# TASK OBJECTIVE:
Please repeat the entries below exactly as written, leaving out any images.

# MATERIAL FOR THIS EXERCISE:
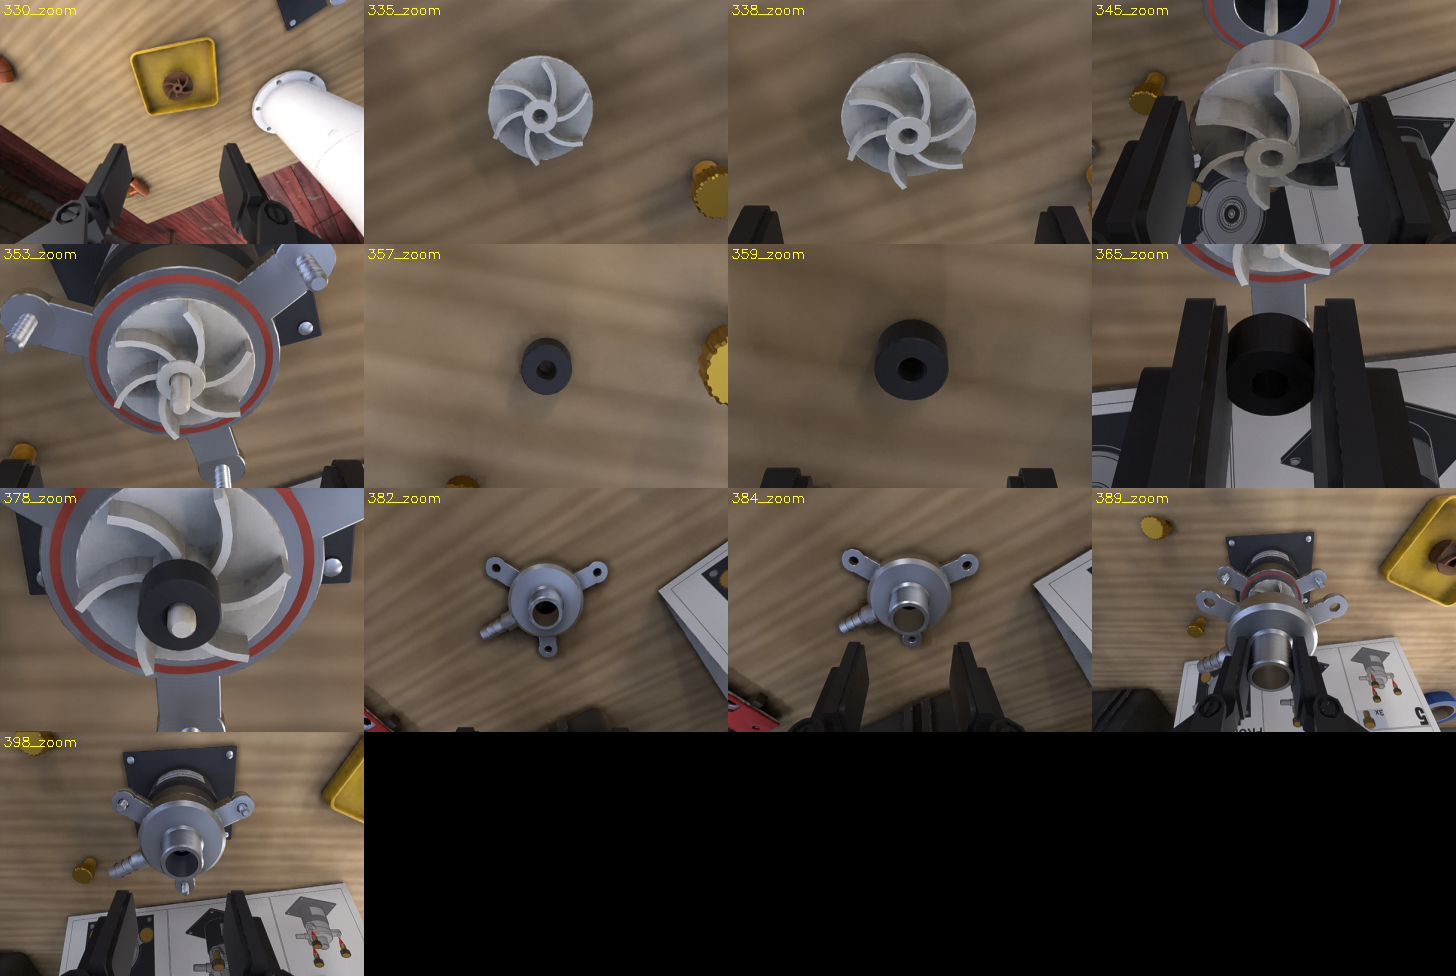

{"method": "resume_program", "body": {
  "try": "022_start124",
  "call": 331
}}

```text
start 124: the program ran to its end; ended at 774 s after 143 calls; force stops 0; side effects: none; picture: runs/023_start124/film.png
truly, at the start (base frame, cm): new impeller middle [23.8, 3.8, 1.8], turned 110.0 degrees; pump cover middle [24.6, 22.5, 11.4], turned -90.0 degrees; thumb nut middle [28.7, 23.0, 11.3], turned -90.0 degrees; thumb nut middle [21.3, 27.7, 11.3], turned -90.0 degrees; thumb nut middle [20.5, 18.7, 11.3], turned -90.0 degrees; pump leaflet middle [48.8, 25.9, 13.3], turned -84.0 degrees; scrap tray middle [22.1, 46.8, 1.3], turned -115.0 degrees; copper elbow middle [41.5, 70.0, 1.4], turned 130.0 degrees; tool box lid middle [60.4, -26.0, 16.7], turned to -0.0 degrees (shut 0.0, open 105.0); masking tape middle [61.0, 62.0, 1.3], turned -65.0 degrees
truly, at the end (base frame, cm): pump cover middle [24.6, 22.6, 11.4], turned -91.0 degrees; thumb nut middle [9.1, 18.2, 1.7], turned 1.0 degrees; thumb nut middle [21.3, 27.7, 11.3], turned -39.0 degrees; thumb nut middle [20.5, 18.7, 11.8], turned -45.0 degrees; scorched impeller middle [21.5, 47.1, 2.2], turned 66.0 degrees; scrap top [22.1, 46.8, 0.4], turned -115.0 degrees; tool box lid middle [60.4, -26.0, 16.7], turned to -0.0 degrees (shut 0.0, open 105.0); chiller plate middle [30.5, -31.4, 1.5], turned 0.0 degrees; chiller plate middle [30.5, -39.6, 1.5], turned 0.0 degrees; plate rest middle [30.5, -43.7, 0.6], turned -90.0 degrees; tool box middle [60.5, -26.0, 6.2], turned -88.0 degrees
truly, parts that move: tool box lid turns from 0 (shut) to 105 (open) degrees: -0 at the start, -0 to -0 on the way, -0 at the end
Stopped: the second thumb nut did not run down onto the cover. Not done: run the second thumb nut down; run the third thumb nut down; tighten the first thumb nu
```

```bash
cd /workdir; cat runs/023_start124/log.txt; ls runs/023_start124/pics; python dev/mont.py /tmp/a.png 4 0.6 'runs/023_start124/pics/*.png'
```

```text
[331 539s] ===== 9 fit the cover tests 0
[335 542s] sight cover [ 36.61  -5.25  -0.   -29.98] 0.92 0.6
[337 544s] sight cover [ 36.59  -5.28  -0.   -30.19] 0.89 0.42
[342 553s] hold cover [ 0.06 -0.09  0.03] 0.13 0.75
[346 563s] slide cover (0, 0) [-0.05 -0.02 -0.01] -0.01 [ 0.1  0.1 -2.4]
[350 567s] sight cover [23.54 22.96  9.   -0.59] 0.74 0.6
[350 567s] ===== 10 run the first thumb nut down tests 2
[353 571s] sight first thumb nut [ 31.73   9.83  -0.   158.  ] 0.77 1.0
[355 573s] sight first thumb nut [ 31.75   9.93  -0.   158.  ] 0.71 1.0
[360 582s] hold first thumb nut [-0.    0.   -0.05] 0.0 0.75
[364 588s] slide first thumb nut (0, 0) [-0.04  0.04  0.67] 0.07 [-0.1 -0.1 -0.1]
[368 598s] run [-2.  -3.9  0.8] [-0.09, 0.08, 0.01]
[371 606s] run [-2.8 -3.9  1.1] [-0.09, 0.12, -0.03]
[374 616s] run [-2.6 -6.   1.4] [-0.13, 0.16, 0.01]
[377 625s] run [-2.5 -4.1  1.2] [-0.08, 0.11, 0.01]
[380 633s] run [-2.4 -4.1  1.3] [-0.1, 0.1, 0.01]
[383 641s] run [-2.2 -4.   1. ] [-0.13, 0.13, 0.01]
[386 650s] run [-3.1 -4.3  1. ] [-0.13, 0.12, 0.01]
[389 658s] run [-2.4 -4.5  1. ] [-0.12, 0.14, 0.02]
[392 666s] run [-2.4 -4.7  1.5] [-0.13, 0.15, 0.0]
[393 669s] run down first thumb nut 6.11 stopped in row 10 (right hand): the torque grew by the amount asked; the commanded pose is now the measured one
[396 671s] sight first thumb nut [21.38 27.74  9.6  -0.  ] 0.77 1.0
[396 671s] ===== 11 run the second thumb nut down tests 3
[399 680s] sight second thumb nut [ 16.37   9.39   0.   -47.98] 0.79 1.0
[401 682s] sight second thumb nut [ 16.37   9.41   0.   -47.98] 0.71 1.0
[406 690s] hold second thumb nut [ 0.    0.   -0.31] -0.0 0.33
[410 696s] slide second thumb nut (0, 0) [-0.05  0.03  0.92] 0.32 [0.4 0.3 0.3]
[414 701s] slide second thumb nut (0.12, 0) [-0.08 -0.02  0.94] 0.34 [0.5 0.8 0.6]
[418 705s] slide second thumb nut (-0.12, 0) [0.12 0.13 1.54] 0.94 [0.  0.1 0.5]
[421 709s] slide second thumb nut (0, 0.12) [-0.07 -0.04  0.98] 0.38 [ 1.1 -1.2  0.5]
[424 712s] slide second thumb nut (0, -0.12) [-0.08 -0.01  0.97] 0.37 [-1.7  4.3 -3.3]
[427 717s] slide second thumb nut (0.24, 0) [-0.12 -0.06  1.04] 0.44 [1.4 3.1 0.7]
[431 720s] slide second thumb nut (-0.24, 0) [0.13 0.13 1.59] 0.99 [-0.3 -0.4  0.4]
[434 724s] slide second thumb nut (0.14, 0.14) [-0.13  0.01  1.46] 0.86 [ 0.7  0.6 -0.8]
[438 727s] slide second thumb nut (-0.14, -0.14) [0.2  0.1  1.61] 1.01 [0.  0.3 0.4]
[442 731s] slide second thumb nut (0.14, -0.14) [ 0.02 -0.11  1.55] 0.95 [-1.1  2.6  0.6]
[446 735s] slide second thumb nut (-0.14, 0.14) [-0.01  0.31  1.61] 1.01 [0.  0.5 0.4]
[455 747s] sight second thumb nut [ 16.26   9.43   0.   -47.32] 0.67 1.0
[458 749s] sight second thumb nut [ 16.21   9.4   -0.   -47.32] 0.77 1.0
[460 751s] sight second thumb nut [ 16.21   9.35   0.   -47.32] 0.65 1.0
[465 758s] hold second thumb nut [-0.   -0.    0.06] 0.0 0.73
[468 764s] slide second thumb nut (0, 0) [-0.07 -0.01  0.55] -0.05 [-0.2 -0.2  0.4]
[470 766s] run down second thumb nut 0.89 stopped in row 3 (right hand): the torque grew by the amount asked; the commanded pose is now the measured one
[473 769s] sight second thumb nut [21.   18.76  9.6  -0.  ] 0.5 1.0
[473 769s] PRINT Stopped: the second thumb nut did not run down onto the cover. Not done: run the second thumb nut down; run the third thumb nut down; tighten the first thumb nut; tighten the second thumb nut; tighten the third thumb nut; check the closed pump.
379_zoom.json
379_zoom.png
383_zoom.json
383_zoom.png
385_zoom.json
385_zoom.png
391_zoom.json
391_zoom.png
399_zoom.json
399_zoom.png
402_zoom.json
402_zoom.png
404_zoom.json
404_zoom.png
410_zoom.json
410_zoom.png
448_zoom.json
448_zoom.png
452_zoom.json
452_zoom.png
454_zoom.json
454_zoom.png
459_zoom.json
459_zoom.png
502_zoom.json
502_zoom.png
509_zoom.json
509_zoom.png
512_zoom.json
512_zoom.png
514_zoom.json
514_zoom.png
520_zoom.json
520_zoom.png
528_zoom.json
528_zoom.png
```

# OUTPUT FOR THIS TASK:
{"method": "resume_program", "body": {
  "try": "022_start124",
  "call": 331
}}

```text
start 124: the program ran to its end; ended at 774 s after 143 calls; force stops 0; side effects: none; picture: runs/023_start124/film.png
truly, at the start (base frame, cm): new impeller middle [23.8, 3.8, 1.8], turned 110.0 degrees; pump cover middle [24.6, 22.5, 11.4], turned -90.0 degrees; thumb nut middle [28.7, 23.0, 11.3], turned -90.0 degrees; thumb nut middle [21.3, 27.7, 11.3], turned -90.0 degrees; thumb nut middle [20.5, 18.7, 11.3], turned -90.0 degrees; pump leaflet middle [48.8, 25.9, 13.3], turned -84.0 degrees; scrap tray middle [22.1, 46.8, 1.3], turned -115.0 degrees; copper elbow middle [41.5, 70.0, 1.4], turned 130.0 degrees; tool box lid middle [60.4, -26.0, 16.7], turned to -0.0 degrees (shut 0.0, open 105.0); masking tape middle [61.0, 62.0, 1.3], turned -65.0 degrees
truly, at the end (base frame, cm): pump cover middle [24.6, 22.6, 11.4], turned -91.0 degrees; thumb nut middle [9.1, 18.2, 1.7], turned 1.0 degrees; thumb nut middle [21.3, 27.7, 11.3], turned -39.0 degrees; thumb nut middle [20.5, 18.7, 11.8], turned -45.0 degrees; scorched impeller middle [21.5, 47.1, 2.2], turned 66.0 degrees; scrap top [22.1, 46.8, 0.4], turned -115.0 degrees; tool box lid middle [60.4, -26.0, 16.7], turned to -0.0 degrees (shut 0.0, open 105.0); chiller plate middle [30.5, -31.4, 1.5], turned 0.0 degrees; chiller plate middle [30.5, -39.6, 1.5], turned 0.0 degrees; plate rest middle [30.5, -43.7, 0.6], turned -90.0 degrees; tool box middle [60.5, -26.0, 6.2], turned -88.0 degrees
truly, parts that move: tool box lid turns from 0 (shut) to 105 (open) degrees: -0 at the start, -0 to -0 on the way, -0 at the end
Stopped: the second thumb nut did not run down onto the cover. Not done: run the second thumb nut down; run the third thumb nut down; tighten the first thumb nu
```

```bash
cd /workdir; cat runs/023_start124/log.txt; ls runs/023_start124/pics; python dev/mont.py /tmp/a.png 4 0.6 'runs/023_start124/pics/*.png'
```

```text
[331 539s] ===== 9 fit the cover tests 0
[335 542s] sight cover [ 36.61  -5.25  -0.   -29.98] 0.92 0.6
[337 544s] sight cover [ 36.59  -5.28  -0.   -30.19] 0.89 0.42
[342 553s] hold cover [ 0.06 -0.09  0.03] 0.13 0.75
[346 563s] slide cover (0, 0) [-0.05 -0.02 -0.01] -0.01 [ 0.1  0.1 -2.4]
[350 567s] sight cover [23.54 22.96  9.   -0.59] 0.74 0.6
[350 567s] ===== 10 run the first thumb nut down tests 2
[353 571s] sight first thumb nut [ 31.73   9.83  -0.   158.  ] 0.77 1.0
[355 573s] sight first thumb nut [ 31.75   9.93  -0.   158.  ] 0.71 1.0
[360 582s] hold first thumb nut [-0.    0.   -0.05] 0.0 0.75
[364 588s] slide first thumb nut (0, 0) [-0.04  0.04  0.67] 0.07 [-0.1 -0.1 -0.1]
[368 598s] run [-2.  -3.9  0.8] [-0.09, 0.08, 0.01]
[371 606s] run [-2.8 -3.9  1.1] [-0.09, 0.12, -0.03]
[374 616s] run [-2.6 -6.   1.4] [-0.13, 0.16, 0.01]
[377 625s] run [-2.5 -4.1  1.2] [-0.08, 0.11, 0.01]
[380 633s] run [-2.4 -4.1  1.3] [-0.1, 0.1, 0.01]
[383 641s] run [-2.2 -4.   1. ] [-0.13, 0.13, 0.01]
[386 650s] run [-3.1 -4.3  1. ] [-0.13, 0.12, 0.01]
[389 658s] run [-2.4 -4.5  1. ] [-0.12, 0.14, 0.02]
[392 666s] run [-2.4 -4.7  1.5] [-0.13, 0.15, 0.0]
[393 669s] run down first thumb nut 6.11 stopped in row 10 (right hand): the torque grew by the amount asked; the commanded pose is now the measured one
[396 671s] sight first thumb nut [21.38 27.74  9.6  -0.  ] 0.77 1.0
[396 671s] ===== 11 run the second thumb nut down tests 3
[399 680s] sight second thumb nut [ 16.37   9.39   0.   -47.98] 0.79 1.0
[401 682s] sight second thumb nut [ 16.37   9.41   0.   -47.98] 0.71 1.0
[406 690s] hold second thumb nut [ 0.    0.   -0.31] -0.0 0.33
[410 696s] slide second thumb nut (0, 0) [-0.05  0.03  0.92] 0.32 [0.4 0.3 0.3]
[414 701s] slide second thumb nut (0.12, 0) [-0.08 -0.02  0.94] 0.34 [0.5 0.8 0.6]
[418 705s] slide second thumb nut (-0.12, 0) [0.12 0.13 1.54] 0.94 [0.  0.1 0.5]
[421 709s] slide second thumb nut (0, 0.12) [-0.07 -0.04  0.98] 0.38 [ 1.1 -1.2  0.5]
[424 712s] slide second thumb nut (0, -0.12) [-0.08 -0.01  0.97] 0.37 [-1.7  4.3 -3.3]
[427 717s] slide second thumb nut (0.24, 0) [-0.12 -0.06  1.04] 0.44 [1.4 3.1 0.7]
[431 720s] slide second thumb nut (-0.24, 0) [0.13 0.13 1.59] 0.99 [-0.3 -0.4  0.4]
[434 724s] slide second thumb nut (0.14, 0.14) [-0.13  0.01  1.46] 0.86 [ 0.7  0.6 -0.8]
[438 727s] slide second thumb nut (-0.14, -0.14) [0.2  0.1  1.61] 1.01 [0.  0.3 0.4]
[442 731s] slide second thumb nut (0.14, -0.14) [ 0.02 -0.11  1.55] 0.95 [-1.1  2.6  0.6]
[446 735s] slide second thumb nut (-0.14, 0.14) [-0.01  0.31  1.61] 1.01 [0.  0.5 0.4]
[455 747s] sight second thumb nut [ 16.26   9.43   0.   -47.32] 0.67 1.0
[458 749s] sight second thumb nut [ 16.21   9.4   -0.   -47.32] 0.77 1.0
[460 751s] sight second thumb nut [ 16.21   9.35   0.   -47.32] 0.65 1.0
[465 758s] hold second thumb nut [-0.   -0.    0.06] 0.0 0.73
[468 764s] slide second thumb nut (0, 0) [-0.07 -0.01  0.55] -0.05 [-0.2 -0.2  0.4]
[470 766s] run down second thumb nut 0.89 stopped in row 3 (right hand): the torque grew by the amount asked; the commanded pose is now the measured one
[473 769s] sight second thumb nut [21.   18.76  9.6  -0.  ] 0.5 1.0
[473 769s] PRINT Stopped: the second thumb nut did not run down onto the cover. Not done: run the second thumb nut down; run the third thumb nut down; tighten the first thumb nut; tighten the second thumb nut; tighten the third thumb nut; check the closed pump.
379_zoom.json
379_zoom.png
383_zoom.json
383_zoom.png
385_zoom.json
385_zoom.png
391_zoom.json
391_zoom.png
399_zoom.json
399_zoom.png
402_zoom.json
402_zoom.png
404_zoom.json
404_zoom.png
410_zoom.json
410_zoom.png
448_zoom.json
448_zoom.png
452_zoom.json
452_zoom.png
454_zoom.json
454_zoom.png
459_zoom.json
459_zoom.png
502_zoom.json
502_zoom.png
509_zoom.json
509_zoom.png
512_zoom.json
512_zoom.png
514_zoom.json
514_zoom.png
520_zoom.json
520_zoom.png
528_zoom.json
528_zoom.png
```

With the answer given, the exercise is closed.